Theatre Review: Any Mother Would

14th March 2017

mother and son

Family. It is a simple term for a very complicated group of people. It can, however, be respectfully simplified, to its bare bones. It is love, forgiveness, safety and although not everyone is fortunate to be able to look fondly upon their family, I can say that it has been a long while since I have seen such a heart-warming and intimate production at the theatre. I was emotionally nourished and I feel the whole audience detected that they were in a special place where they could feel nostalgically safe, retrospectively greedy in allowing the warm and fuzzy feelings to tingle their toes.

Matt Harper-Hardcastle’s “Any Mother Would” is a celebration of family and particularly, the key role which the Mother plays. Matt helps the audience celebrate the magic that a Mother can conjure for any eventuality; She makes sure that all is well, that everything works just the way it should and that everyone’s socks are toasty warm!

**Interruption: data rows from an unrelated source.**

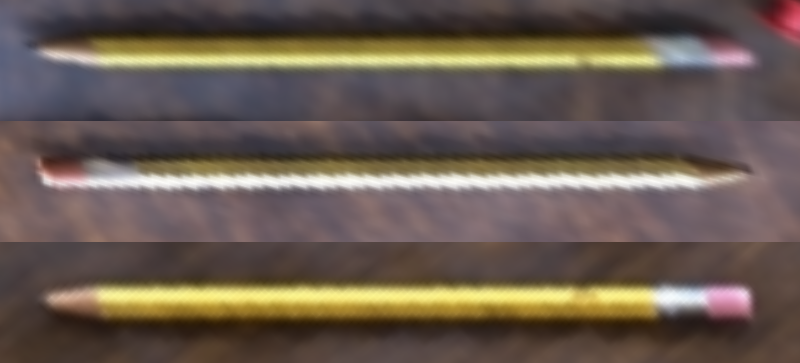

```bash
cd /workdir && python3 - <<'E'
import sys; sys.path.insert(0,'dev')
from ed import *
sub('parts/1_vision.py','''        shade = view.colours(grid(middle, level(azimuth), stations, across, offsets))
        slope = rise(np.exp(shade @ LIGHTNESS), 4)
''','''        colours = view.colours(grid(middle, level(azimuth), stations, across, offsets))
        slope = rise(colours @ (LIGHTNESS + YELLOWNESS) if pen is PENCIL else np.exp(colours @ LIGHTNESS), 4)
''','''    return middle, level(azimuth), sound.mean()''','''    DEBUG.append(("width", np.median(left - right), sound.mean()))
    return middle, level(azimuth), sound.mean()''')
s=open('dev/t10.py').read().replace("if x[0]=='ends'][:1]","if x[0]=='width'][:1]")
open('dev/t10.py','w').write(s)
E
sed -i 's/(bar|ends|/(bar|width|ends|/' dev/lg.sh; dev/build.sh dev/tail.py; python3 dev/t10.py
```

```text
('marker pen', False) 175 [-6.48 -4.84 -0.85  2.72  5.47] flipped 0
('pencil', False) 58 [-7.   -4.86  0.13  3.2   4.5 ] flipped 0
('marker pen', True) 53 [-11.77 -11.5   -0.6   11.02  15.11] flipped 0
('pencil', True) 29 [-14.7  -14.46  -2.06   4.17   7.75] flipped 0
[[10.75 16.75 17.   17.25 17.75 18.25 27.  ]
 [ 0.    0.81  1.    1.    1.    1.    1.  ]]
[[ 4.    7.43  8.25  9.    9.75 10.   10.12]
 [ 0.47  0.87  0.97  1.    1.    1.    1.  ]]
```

The cast were wonderful. They really were believable as the “Towers” family unit; they flowed brilliantly off each other and there was great energy between them.

The Mother, Frances Towers was played tenderly by Jane Allanach and she was omnipresent in her influence as an actress and as a character. James Knight played Frances’ son, Charles and gave an excellent performance; he simultaneously brought a vulnerability and a strength to the character and he managed his physicality well, consistently maintaining Charles’ physical impairment throughout the play. Father, John Towers, was cheerfully portrayed by Andy Love and was fantastic in his main scene after arriving back from the Golf Club a little worse for wear. Anna Rogers played the Daughter, Jenny-Lynn Towers and expertly delivered her performance of a frustrated and aspirational young woman who doesn’t realise her full potential. Anna and James interact lovingly as siblings and portray their younger selves well in “flash backs”. We were also treated to the voice talents of Stu Freestone as Charles’ partner, Bryan and Tom Barry as the TV Voice on the nature program.

I enjoyed the memory scenes, flash backs in the play where the characters remember an influential part of their past. Matt directed these flashbacks intelligently and the accompanying sound and music from Josh Goodman was professionally utilised as a tool to make these segments more effective.

It seemed to me that Matt Harper-Hardcastle had clearly gained inspiration for this caring Mother character from his own family memories and it was a lovely insight into his life. The play was, however, open enough to allow us all, as the audience, to remember our own family experiences. It also prompted me to think to the future and imagine the future nostalgia I will experience when I look back at my children and my role as a parent.

I would highly recommend catching this play the next time around. It is a short, sweet offering to a busy world of theatre; a sanctuary from the stresses of life, much like a mother’s hug. A big well done to the company for this production and for their charitable work as well.